И этот «бег» начался за несколько лет до принудительной высылки интеллигенции в сентябре-ноябре 1922 г. Акция новой советской власти 1922 г., часто называемая в литературе «философским пароходом», символически обозначила определенный этап, но отнюдь не завершение исхода, продолжавшегося и в последующие годы. В рижских газетах много лет публиковались списки въехавших в страну. С начала 1920-х годов Рига невольно обрела статус одной из столиц русского зарубежья — стала одним из городов, куда поезд из Москвы привозил людей, нашедших легальный способ покинуть советскую Россию. Одни задерживались ненадолго и ехали далее в Европу в поисках более комфортных условий проживания, другие оставались в Риге на годы. Многие из недавних подданных Российской империи, оказавшись в полупринудительной, полудобровольной разлуке с родиной, осознали, что главными задачами эмигрантов стали защита России перед лицом Европы, по возможности, подвижнический труд на поприще сохранения русской культуры, просветительства во имя духовного богатства будущей свободной России. <…>
А. В. Вейдеман предусмотрительно оставил для своих будущих сторонников и исследователей два свидетельства — две биографии научного успеха, содержащие сведения о духовных исканиях от последних классов гимназии и до 1939 г., о друзьях и единомышленниках — Петре Кириллове, Василии Сеземане, Николае Болдыреве, Сергее Гессене. Воспоминания уникальны в том смысле, что позволяют в какой-то мере воссоздать атмосферу неокантианских штудий в среде выпускников Петербургского университета в предреволюционные годы. Об этом философ подробно написал в небольших главах «Мой философский путь» и «Мои труды» в двух монографиях: «Трагика как сущность искусства, религии и истории» (Рига, 1938), «Оправдание зла» (Рига, 1939), в которых, однако, опустил детали личной жизни.
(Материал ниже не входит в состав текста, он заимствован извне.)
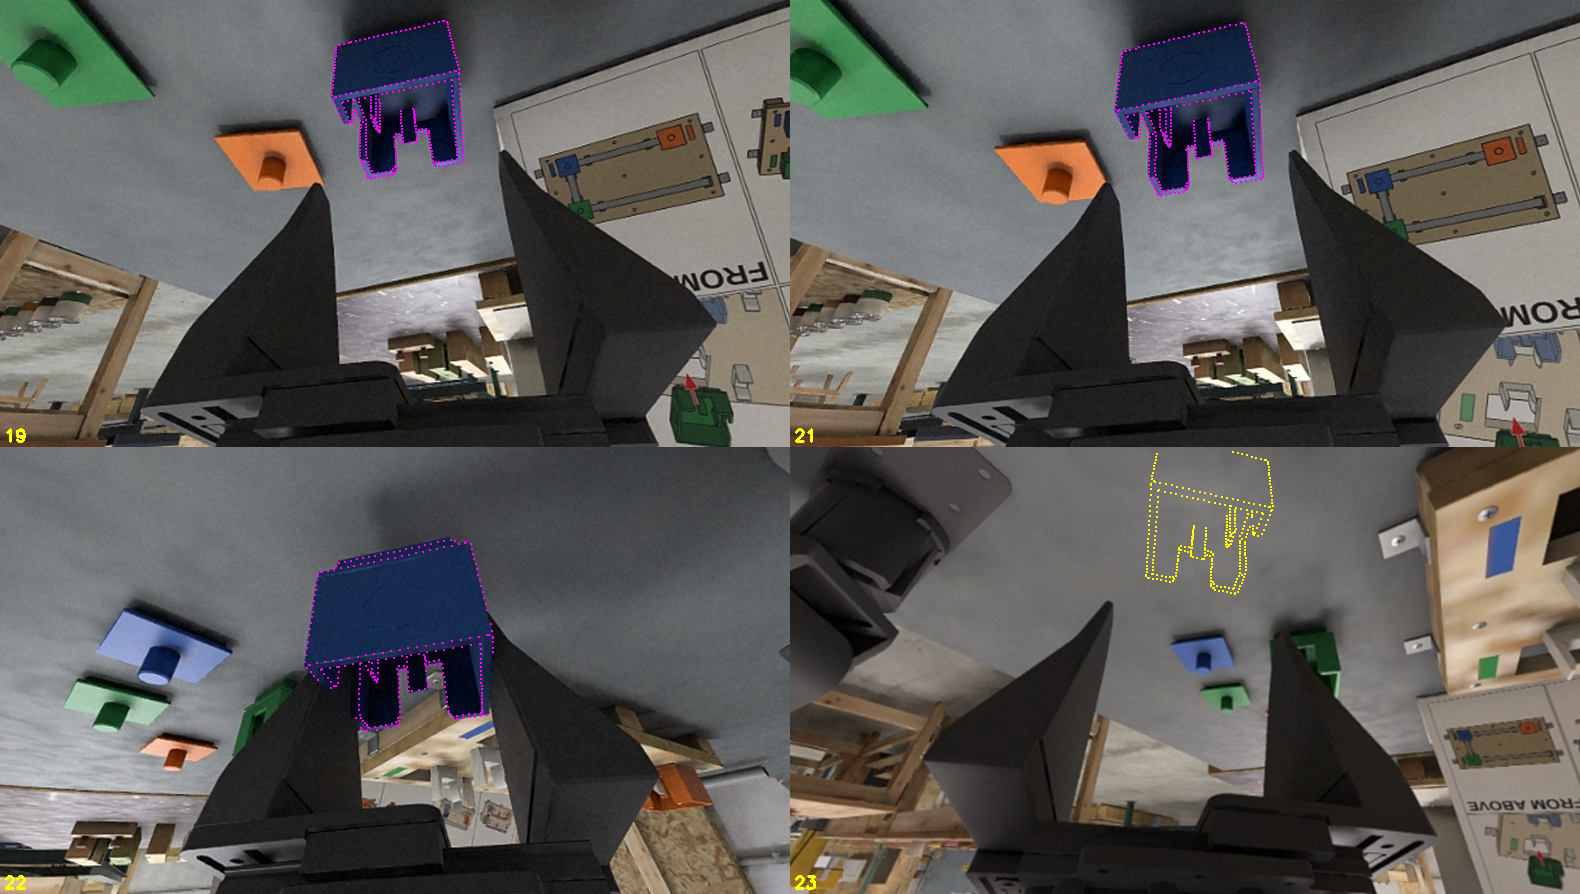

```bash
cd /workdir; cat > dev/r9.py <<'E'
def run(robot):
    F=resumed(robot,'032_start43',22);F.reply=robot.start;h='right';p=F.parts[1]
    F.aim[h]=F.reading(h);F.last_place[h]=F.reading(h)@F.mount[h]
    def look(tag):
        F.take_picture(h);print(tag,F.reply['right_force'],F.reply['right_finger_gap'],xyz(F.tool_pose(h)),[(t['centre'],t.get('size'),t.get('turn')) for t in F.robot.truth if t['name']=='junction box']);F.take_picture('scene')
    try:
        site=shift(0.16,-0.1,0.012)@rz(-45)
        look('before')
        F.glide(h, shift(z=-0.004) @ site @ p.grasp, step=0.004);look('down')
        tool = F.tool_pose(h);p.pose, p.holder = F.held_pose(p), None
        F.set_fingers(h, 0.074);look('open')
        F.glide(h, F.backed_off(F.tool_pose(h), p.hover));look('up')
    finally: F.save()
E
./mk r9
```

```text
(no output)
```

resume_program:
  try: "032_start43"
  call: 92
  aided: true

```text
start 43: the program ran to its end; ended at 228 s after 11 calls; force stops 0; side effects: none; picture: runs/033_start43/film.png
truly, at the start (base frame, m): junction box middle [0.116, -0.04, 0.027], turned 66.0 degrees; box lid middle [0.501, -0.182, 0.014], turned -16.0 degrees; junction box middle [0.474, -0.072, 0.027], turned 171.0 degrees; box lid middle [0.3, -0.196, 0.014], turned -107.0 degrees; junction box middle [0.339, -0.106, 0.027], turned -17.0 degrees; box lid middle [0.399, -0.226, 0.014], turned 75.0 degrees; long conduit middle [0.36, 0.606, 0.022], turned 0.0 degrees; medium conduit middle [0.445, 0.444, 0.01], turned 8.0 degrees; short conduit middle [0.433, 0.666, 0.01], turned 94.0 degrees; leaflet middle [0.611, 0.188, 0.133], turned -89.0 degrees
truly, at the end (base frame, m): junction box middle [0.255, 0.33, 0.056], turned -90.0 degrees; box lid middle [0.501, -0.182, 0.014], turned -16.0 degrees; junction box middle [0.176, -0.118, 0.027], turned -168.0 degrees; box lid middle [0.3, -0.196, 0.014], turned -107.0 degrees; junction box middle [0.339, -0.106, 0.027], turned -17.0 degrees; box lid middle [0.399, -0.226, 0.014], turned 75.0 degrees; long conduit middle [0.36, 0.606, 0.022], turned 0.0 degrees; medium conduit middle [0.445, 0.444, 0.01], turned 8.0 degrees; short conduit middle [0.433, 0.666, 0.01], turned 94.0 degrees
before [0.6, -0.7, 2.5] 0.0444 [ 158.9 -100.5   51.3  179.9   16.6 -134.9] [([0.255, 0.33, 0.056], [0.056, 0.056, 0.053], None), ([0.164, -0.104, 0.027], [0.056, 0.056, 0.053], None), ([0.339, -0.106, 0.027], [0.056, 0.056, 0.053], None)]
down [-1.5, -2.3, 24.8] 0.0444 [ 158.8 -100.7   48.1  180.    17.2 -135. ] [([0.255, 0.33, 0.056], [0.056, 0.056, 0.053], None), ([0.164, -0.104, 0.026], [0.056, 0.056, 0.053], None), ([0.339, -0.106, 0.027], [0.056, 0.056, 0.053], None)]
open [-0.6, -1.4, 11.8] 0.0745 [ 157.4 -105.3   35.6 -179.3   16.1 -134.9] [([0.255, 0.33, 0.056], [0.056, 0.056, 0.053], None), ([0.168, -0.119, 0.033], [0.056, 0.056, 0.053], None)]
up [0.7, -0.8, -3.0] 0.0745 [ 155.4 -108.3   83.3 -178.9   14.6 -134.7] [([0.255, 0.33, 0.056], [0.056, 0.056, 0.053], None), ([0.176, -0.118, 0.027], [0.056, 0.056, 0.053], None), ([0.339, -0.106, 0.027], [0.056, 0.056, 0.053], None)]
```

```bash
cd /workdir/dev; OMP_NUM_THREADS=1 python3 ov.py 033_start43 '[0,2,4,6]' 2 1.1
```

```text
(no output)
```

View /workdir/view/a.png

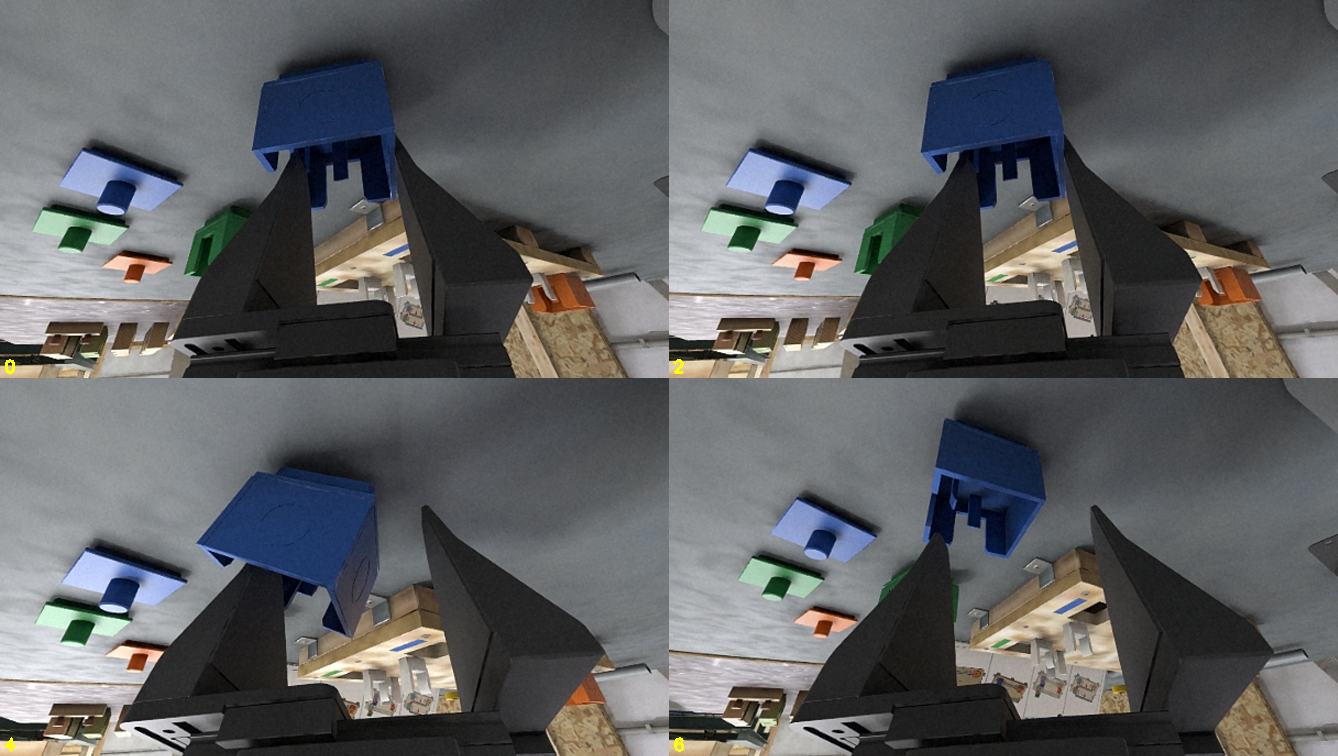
Согласно скупым автобиографическим свидетельствам философа, он принадлежал к семье балтийских немцев. Дед Юлий Вейдеман в середине XIX столетия покинул Курляндию, родной город Митаву (ныне — Елгава), в котором жило не одно поколение Вейдеманов, и поселился в Петербурге. Дед был немцем по рождению и протестантом по вероисповеданию, а по роду занятий — предположительно купцом. Как для деда, так и для отца Вейдемана, Виктора Юльевича, германское происхождение и воспитание, причастность к германской культуре составляли особую гордость. В то же время это не помешало ему — выпускнику петербургского немецкого реформаторского училища — предложить руку и сердце православной девушке Вере Автономовне Техницкой. Александр Вейдеман сообщил о себе еще и такие подробности: родился в Петербурге, на Почтамтской улице, в доме крестного отца, купца А. К. Пампеля, 18 мая (по-новому стилю — 30) 1879 г., крещен был по православному обряду в Адмиралтейском соборе. «Мой отец, — писал Вейдеман, — принадлежал к числу тех немцев, которые в политическом смысле были более русскими, чем немцами, а в религиозном более православными, чем протестантами». Любовь ко всему немецкому уживалась в семье с пристрастностью к русской культуре, языку, «к эстетизму» православного богослужения. Мать, Вера Автономовна, сочетала в себе широту русской натуры, хорошую образованность и религиозность, но религиозность «порывами и переходами». Религиозное различие родителей в семье способствовало тому, что трое сыновей получили весьма либеральное религиозное воспитание, сведшееся к изучению Закона Божьего в стенах 9-й (Введенской) классической гимназии.